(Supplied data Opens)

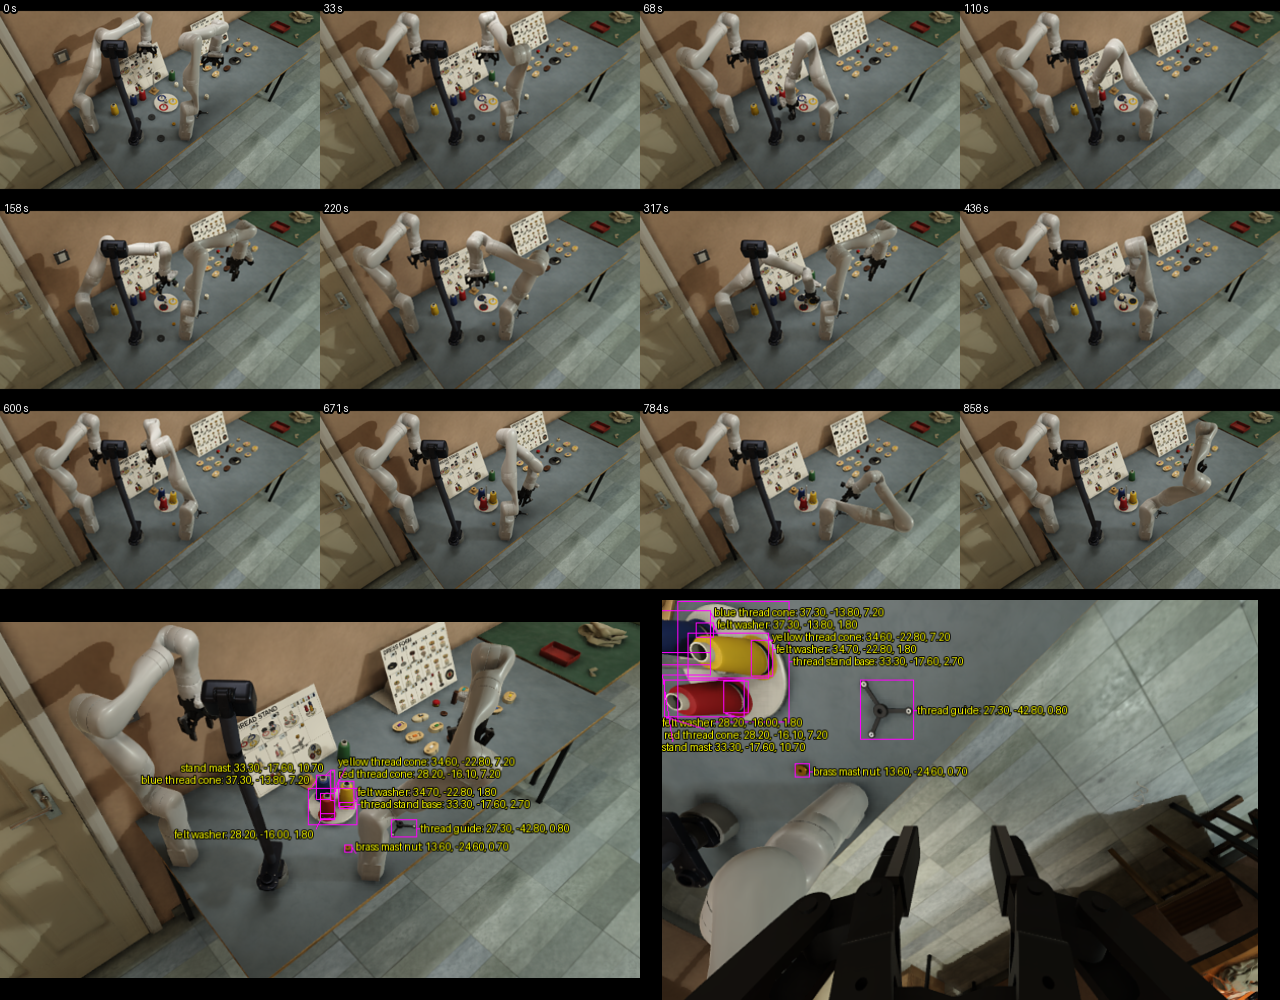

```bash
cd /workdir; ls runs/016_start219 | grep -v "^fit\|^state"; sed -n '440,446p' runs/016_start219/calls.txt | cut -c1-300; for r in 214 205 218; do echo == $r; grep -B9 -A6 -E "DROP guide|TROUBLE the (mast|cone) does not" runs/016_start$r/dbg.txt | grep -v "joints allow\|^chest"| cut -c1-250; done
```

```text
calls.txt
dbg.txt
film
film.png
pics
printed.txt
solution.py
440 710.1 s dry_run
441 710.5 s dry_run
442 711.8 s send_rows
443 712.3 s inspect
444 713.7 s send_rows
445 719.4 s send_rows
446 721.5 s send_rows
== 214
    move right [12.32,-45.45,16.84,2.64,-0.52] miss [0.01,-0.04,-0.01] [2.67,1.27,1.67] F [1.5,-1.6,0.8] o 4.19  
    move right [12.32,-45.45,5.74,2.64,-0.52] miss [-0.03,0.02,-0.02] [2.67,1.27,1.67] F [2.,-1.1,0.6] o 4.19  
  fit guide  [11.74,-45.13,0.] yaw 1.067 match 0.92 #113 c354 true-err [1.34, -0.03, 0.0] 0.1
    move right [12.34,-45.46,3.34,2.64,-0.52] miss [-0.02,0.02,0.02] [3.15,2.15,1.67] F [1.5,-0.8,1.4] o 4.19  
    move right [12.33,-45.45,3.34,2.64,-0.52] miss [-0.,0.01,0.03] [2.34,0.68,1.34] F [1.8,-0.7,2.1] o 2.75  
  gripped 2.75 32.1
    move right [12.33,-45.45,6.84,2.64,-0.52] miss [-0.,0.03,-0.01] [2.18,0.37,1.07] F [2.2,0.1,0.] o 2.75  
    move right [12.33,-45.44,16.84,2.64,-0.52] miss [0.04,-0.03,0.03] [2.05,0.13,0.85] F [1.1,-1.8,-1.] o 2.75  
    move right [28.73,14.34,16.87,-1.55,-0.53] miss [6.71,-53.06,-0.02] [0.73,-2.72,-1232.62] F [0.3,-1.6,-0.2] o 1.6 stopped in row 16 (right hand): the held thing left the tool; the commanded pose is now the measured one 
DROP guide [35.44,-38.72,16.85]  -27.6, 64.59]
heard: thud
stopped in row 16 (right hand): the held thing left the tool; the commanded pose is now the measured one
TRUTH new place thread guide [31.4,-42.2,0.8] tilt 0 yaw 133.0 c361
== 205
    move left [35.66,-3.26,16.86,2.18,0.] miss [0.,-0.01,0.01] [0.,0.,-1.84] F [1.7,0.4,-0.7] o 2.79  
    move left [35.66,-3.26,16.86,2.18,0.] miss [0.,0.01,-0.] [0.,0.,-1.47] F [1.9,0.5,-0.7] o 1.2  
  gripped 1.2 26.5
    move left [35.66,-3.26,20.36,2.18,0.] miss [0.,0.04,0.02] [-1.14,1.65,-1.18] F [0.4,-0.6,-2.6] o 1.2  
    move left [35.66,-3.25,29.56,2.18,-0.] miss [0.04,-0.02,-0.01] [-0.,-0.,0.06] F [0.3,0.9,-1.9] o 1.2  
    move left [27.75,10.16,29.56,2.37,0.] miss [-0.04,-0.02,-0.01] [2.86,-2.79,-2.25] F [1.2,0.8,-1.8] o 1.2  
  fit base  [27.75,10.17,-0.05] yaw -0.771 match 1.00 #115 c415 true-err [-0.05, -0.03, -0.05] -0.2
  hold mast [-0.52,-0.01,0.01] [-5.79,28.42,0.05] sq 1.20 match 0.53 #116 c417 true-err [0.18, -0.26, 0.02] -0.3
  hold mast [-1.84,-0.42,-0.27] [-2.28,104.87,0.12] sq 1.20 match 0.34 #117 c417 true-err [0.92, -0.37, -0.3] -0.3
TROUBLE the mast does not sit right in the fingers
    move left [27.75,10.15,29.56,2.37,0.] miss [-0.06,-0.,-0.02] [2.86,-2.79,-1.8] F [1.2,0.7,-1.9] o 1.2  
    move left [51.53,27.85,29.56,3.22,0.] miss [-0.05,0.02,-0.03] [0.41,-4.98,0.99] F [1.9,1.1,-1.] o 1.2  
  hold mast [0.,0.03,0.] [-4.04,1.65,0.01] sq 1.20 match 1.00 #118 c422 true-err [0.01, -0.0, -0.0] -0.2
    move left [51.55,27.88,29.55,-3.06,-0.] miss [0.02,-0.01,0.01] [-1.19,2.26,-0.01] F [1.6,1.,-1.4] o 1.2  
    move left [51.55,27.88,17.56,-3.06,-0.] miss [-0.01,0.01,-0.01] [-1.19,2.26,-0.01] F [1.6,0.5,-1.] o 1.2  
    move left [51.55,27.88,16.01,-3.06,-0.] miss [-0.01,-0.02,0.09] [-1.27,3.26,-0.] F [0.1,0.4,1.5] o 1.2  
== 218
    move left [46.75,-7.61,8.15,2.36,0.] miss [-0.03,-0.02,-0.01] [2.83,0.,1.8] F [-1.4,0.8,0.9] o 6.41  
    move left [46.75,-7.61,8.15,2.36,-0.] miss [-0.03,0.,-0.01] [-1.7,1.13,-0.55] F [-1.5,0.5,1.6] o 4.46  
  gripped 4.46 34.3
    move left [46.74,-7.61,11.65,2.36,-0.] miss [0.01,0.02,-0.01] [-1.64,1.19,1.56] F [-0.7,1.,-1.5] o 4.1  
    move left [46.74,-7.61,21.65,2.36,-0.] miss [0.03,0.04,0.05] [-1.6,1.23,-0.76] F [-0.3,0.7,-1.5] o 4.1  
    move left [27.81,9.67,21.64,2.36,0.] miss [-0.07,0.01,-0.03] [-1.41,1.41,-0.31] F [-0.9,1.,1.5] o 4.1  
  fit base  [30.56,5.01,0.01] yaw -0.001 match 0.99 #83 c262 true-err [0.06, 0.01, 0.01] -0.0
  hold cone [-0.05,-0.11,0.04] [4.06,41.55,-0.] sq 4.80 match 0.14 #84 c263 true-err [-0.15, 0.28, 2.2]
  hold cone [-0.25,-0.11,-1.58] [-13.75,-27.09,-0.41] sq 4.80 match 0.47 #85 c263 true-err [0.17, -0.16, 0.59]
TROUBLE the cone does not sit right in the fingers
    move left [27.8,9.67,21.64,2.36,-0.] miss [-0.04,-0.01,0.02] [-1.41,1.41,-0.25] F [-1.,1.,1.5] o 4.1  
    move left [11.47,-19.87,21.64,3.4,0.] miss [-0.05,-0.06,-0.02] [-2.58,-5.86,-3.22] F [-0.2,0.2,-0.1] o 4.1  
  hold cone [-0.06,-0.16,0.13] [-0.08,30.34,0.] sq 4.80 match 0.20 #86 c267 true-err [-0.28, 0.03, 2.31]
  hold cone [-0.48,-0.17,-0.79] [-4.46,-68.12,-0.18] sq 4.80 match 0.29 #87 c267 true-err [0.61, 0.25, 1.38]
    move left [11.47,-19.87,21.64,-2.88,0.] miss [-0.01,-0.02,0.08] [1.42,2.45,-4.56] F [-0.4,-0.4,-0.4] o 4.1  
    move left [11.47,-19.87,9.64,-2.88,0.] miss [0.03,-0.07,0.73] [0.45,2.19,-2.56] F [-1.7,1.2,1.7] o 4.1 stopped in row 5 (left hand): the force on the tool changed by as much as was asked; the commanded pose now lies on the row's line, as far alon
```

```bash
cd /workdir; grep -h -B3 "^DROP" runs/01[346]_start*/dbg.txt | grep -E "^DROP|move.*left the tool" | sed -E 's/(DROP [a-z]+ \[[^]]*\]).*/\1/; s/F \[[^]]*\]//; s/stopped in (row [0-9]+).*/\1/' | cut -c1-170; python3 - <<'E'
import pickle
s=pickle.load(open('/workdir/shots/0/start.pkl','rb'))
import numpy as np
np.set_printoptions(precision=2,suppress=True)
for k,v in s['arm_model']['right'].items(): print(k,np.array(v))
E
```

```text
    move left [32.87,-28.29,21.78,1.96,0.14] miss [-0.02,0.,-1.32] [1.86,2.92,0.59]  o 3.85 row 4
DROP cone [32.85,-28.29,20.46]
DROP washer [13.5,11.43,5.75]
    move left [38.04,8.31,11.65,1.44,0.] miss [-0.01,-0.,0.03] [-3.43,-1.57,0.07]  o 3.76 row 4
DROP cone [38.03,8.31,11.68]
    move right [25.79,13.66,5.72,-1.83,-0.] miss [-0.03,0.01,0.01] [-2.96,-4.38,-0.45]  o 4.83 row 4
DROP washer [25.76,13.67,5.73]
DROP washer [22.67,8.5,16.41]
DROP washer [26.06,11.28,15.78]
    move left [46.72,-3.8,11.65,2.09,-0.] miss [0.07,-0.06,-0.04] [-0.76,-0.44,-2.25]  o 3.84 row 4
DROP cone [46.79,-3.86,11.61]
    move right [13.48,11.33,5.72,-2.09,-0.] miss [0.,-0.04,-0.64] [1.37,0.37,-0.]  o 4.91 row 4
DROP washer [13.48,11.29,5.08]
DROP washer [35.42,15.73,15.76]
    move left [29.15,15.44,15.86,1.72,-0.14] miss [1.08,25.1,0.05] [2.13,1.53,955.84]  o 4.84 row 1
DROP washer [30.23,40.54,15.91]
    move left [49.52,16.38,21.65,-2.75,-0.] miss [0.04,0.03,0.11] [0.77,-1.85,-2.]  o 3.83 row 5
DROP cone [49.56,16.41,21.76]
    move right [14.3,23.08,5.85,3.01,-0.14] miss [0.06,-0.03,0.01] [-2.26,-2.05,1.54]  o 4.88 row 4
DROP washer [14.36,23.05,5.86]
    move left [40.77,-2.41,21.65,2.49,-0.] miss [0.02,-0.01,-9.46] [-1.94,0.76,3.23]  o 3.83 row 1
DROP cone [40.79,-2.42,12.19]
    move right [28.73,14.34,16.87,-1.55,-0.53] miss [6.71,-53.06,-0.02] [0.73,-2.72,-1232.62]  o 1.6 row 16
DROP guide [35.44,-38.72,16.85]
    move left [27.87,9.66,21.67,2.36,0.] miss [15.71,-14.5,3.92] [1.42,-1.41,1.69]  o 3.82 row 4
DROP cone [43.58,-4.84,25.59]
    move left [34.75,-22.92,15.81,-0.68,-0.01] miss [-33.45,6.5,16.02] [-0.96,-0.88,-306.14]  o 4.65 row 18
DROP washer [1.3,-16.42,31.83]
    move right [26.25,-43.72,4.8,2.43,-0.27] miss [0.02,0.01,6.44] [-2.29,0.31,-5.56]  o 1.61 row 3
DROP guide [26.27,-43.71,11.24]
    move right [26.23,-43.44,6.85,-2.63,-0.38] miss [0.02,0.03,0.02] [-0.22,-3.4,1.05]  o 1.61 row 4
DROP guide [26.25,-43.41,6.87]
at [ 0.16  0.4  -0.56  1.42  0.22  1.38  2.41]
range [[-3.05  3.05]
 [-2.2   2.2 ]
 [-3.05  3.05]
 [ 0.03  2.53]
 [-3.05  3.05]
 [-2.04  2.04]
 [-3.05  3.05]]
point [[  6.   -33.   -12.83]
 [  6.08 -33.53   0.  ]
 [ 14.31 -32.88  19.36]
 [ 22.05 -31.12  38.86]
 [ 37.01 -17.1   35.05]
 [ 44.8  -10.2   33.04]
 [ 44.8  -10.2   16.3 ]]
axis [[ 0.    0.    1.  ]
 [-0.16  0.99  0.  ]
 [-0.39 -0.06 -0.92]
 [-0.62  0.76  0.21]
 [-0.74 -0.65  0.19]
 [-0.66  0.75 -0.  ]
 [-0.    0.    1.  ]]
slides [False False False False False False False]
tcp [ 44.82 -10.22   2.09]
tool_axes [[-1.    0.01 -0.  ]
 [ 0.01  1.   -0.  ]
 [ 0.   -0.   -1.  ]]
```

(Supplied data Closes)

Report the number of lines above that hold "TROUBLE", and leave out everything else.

3